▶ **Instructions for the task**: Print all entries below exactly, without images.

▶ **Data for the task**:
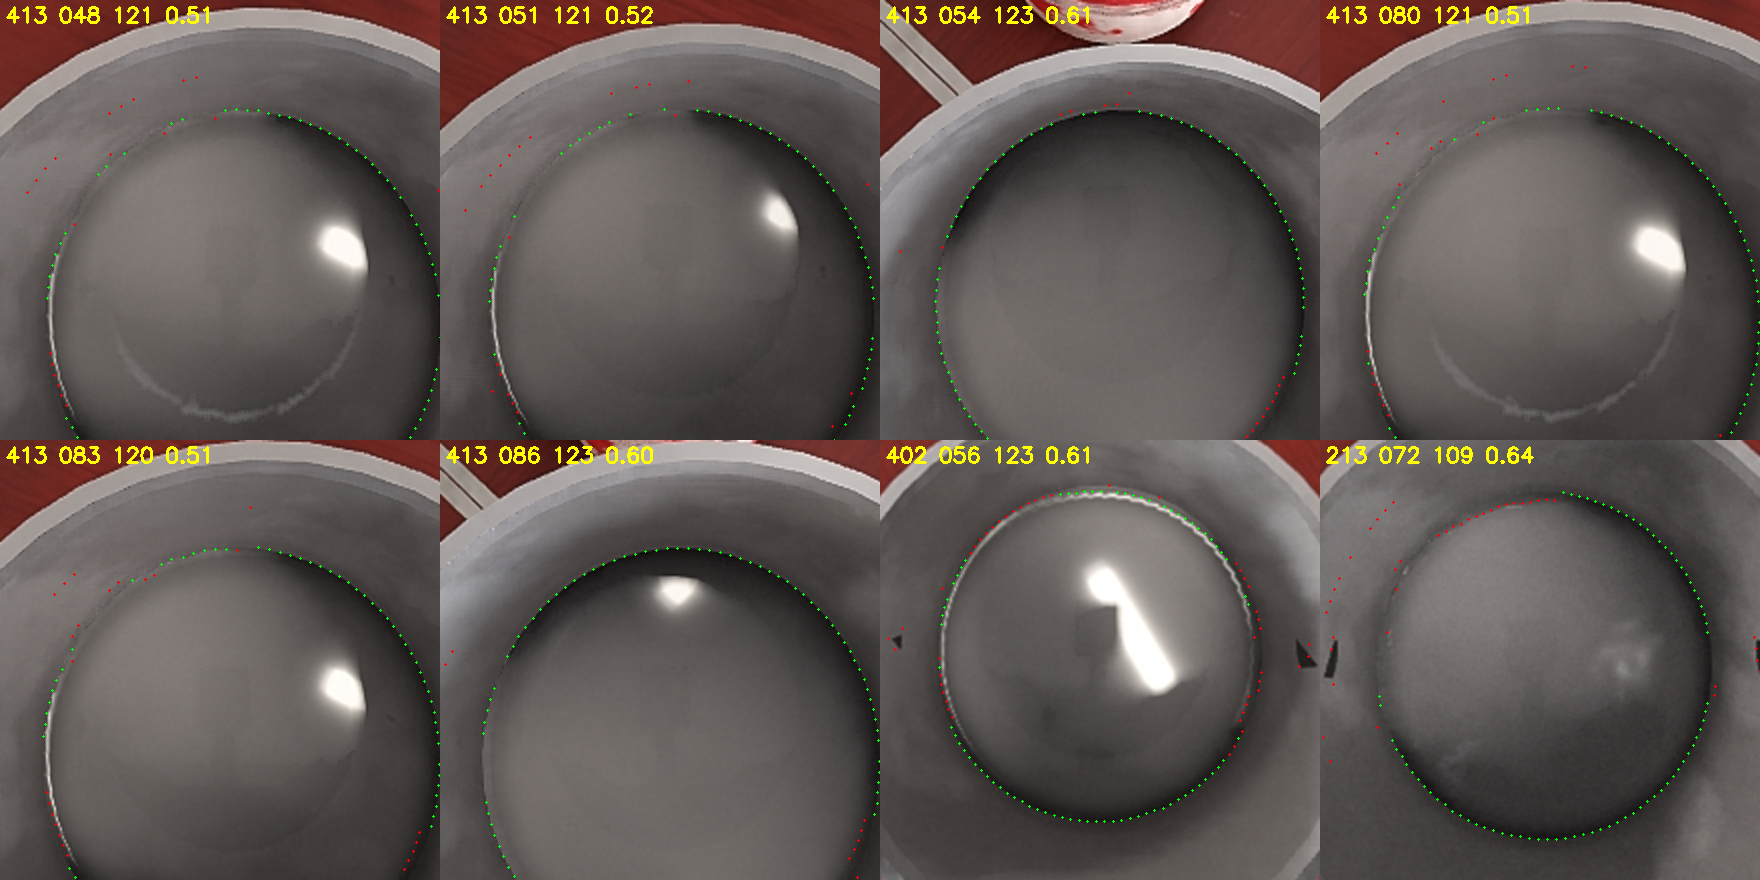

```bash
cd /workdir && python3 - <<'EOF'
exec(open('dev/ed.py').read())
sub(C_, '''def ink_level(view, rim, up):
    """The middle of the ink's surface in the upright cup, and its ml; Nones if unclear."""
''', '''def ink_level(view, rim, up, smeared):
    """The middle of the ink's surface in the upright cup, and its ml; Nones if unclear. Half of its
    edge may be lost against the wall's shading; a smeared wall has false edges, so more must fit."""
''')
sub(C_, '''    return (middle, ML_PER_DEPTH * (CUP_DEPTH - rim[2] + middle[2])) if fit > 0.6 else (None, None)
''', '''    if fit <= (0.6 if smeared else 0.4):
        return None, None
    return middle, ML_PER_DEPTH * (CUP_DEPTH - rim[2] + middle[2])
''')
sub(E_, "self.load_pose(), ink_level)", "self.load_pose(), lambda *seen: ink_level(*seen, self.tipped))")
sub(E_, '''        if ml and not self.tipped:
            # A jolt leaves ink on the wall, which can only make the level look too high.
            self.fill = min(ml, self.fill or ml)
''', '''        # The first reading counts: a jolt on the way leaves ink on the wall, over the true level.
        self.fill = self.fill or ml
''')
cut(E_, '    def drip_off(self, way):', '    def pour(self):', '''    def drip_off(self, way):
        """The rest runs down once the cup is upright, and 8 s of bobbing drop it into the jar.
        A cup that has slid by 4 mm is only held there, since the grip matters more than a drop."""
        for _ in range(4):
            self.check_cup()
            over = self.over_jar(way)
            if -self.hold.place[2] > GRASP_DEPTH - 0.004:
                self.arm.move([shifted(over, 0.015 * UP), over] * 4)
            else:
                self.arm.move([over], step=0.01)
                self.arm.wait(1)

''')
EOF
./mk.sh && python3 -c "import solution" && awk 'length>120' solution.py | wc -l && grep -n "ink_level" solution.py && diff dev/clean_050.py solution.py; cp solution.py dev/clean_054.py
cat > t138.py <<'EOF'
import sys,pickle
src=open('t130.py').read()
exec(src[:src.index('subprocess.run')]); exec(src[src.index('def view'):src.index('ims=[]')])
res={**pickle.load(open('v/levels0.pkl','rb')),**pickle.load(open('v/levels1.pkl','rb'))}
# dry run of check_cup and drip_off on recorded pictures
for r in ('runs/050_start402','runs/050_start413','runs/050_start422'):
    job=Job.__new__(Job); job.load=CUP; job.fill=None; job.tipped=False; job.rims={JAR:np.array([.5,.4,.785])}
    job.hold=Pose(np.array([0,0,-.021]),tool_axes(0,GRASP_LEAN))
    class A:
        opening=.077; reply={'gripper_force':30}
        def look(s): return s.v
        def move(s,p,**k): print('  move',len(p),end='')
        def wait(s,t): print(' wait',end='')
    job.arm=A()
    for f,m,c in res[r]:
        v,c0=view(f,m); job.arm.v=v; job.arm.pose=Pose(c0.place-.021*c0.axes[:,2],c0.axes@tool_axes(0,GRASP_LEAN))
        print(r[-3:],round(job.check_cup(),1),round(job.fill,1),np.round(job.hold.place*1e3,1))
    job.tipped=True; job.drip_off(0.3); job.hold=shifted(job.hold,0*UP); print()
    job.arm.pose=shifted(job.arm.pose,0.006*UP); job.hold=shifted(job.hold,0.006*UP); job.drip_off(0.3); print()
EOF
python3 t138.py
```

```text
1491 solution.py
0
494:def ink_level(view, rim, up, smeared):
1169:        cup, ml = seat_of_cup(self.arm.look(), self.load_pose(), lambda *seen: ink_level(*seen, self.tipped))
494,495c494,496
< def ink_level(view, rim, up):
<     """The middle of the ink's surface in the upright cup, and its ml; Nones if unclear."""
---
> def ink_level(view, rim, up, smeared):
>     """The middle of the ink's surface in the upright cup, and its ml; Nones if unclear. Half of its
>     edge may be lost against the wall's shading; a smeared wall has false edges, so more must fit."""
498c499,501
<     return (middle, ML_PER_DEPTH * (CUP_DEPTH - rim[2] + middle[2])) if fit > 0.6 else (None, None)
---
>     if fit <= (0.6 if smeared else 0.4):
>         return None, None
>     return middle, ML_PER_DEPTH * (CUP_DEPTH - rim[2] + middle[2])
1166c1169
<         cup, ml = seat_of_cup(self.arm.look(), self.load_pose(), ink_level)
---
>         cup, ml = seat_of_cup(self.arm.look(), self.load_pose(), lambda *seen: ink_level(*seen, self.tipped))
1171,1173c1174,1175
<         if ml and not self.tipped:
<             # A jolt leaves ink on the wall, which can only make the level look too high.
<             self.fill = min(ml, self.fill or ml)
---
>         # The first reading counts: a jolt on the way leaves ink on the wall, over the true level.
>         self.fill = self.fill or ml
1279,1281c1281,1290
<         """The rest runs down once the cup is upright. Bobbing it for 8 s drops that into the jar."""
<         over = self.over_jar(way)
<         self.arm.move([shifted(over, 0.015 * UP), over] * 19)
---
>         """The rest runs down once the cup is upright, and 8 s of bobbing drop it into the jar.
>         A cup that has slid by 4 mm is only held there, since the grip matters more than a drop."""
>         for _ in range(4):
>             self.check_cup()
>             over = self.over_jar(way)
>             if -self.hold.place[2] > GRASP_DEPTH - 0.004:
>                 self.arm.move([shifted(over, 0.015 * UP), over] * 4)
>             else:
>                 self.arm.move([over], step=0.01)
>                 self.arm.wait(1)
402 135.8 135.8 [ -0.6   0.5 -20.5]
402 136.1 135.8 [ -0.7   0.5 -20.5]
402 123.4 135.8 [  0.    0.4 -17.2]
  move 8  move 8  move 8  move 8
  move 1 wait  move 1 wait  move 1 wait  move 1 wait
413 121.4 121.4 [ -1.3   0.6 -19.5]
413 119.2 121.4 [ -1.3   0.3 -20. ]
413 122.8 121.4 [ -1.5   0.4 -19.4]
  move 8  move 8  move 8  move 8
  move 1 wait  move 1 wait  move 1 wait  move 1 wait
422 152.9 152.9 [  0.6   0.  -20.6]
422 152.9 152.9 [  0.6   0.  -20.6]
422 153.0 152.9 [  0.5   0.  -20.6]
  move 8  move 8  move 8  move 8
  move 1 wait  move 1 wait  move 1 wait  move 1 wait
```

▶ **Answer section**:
```bash
cd /workdir && python3 - <<'EOF'
exec(open('dev/ed.py').read())
sub(C_, '''def ink_level(view, rim, up):
    """The middle of the ink's surface in the upright cup, and its ml; Nones if unclear."""
''', '''def ink_level(view, rim, up, smeared):
    """The middle of the ink's surface in the upright cup, and its ml; Nones if unclear. Half of its
    edge may be lost against the wall's shading; a smeared wall has false edges, so more must fit."""
''')
sub(C_, '''    return (middle, ML_PER_DEPTH * (CUP_DEPTH - rim[2] + middle[2])) if fit > 0.6 else (None, None)
''', '''    if fit <= (0.6 if smeared else 0.4):
        return None, None
    return middle, ML_PER_DEPTH * (CUP_DEPTH - rim[2] + middle[2])
''')
sub(E_, "self.load_pose(), ink_level)", "self.load_pose(), lambda *seen: ink_level(*seen, self.tipped))")
sub(E_, '''        if ml and not self.tipped:
            # A jolt leaves ink on the wall, which can only make the level look too high.
            self.fill = min(ml, self.fill or ml)
''', '''        # The first reading counts: a jolt on the way leaves ink on the wall, over the true level.
        self.fill = self.fill or ml
''')
cut(E_, '    def drip_off(self, way):', '    def pour(self):', '''    def drip_off(self, way):
        """The rest runs down once the cup is upright, and 8 s of bobbing drop it into the jar.
        A cup that has slid by 4 mm is only held there, since the grip matters more than a drop."""
        for _ in range(4):
            self.check_cup()
            over = self.over_jar(way)
            if -self.hold.place[2] > GRASP_DEPTH - 0.004:
                self.arm.move([shifted(over, 0.015 * UP), over] * 4)
            else:
                self.arm.move([over], step=0.01)
                self.arm.wait(1)

''')
EOF
./mk.sh && python3 -c "import solution" && awk 'length>120' solution.py | wc -l && grep -n "ink_level" solution.py && diff dev/clean_050.py solution.py; cp solution.py dev/clean_054.py
cat > t138.py <<'EOF'
import sys,pickle
src=open('t130.py').read()
exec(src[:src.index('subprocess.run')]); exec(src[src.index('def view'):src.index('ims=[]')])
res={**pickle.load(open('v/levels0.pkl','rb')),**pickle.load(open('v/levels1.pkl','rb'))}
# dry run of check_cup and drip_off on recorded pictures
for r in ('runs/050_start402','runs/050_start413','runs/050_start422'):
    job=Job.__new__(Job); job.load=CUP; job.fill=None; job.tipped=False; job.rims={JAR:np.array([.5,.4,.785])}
    job.hold=Pose(np.array([0,0,-.021]),tool_axes(0,GRASP_LEAN))
    class A:
        opening=.077; reply={'gripper_force':30}
        def look(s): return s.v
        def move(s,p,**k): print('  move',len(p),end='')
        def wait(s,t): print(' wait',end='')
    job.arm=A()
    for f,m,c in res[r]:
        v,c0=view(f,m); job.arm.v=v; job.arm.pose=Pose(c0.place-.021*c0.axes[:,2],c0.axes@tool_axes(0,GRASP_LEAN))
        print(r[-3:],round(job.check_cup(),1),round(job.fill,1),np.round(job.hold.place*1e3,1))
    job.tipped=True; job.drip_off(0.3); job.hold=shifted(job.hold,0*UP); print()
    job.arm.pose=shifted(job.arm.pose,0.006*UP); job.hold=shifted(job.hold,0.006*UP); job.drip_off(0.3); print()
EOF
python3 t138.py
```

```text
1491 solution.py
0
494:def ink_level(view, rim, up, smeared):
1169:        cup, ml = seat_of_cup(self.arm.look(), self.load_pose(), lambda *seen: ink_level(*seen, self.tipped))
494,495c494,496
< def ink_level(view, rim, up):
<     """The middle of the ink's surface in the upright cup, and its ml; Nones if unclear."""
---
> def ink_level(view, rim, up, smeared):
>     """The middle of the ink's surface in the upright cup, and its ml; Nones if unclear. Half of its
>     edge may be lost against the wall's shading; a smeared wall has false edges, so more must fit."""
498c499,501
<     return (middle, ML_PER_DEPTH * (CUP_DEPTH - rim[2] + middle[2])) if fit > 0.6 else (None, None)
---
>     if fit <= (0.6 if smeared else 0.4):
>         return None, None
>     return middle, ML_PER_DEPTH * (CUP_DEPTH - rim[2] + middle[2])
1166c1169
<         cup, ml = seat_of_cup(self.arm.look(), self.load_pose(), ink_level)
---
>         cup, ml = seat_of_cup(self.arm.look(), self.load_pose(), lambda *seen: ink_level(*seen, self.tipped))
1171,1173c1174,1175
<         if ml and not self.tipped:
<             # A jolt leaves ink on the wall, which can only make the level look too high.
<             self.fill = min(ml, self.fill or ml)
---
>         # The first reading counts: a jolt on the way leaves ink on the wall, over the true level.
>         self.fill = self.fill or ml
1279,1281c1281,1290
<         """The rest runs down once the cup is upright. Bobbing it for 8 s drops that into the jar."""
<         over = self.over_jar(way)
<         self.arm.move([shifted(over, 0.015 * UP), over] * 19)
---
>         """The rest runs down once the cup is upright, and 8 s of bobbing drop it into the jar.
>         A cup that has slid by 4 mm is only held there, since the grip matters more than a drop."""
>         for _ in range(4):
>             self.check_cup()
>             over = self.over_jar(way)
>             if -self.hold.place[2] > GRASP_DEPTH - 0.004:
>                 self.arm.move([shifted(over, 0.015 * UP), over] * 4)
>             else:
>                 self.arm.move([over], step=0.01)
>                 self.arm.wait(1)
402 135.8 135.8 [ -0.6   0.5 -20.5]
402 136.1 135.8 [ -0.7   0.5 -20.5]
402 123.4 135.8 [  0.    0.4 -17.2]
  move 8  move 8  move 8  move 8
  move 1 wait  move 1 wait  move 1 wait  move 1 wait
413 121.4 121.4 [ -1.3   0.6 -19.5]
413 119.2 121.4 [ -1.3   0.3 -20. ]
413 122.8 121.4 [ -1.5   0.4 -19.4]
  move 8  move 8  move 8  move 8
  move 1 wait  move 1 wait  move 1 wait  move 1 wait
422 152.9 152.9 [  0.6   0.  -20.6]
422 152.9 152.9 [  0.6   0.  -20.6]
422 153.0 152.9 [  0.5   0.  -20.6]
  move 8  move 8  move 8  move 8
  move 1 wait  move 1 wait  move 1 wait  move 1 wait
```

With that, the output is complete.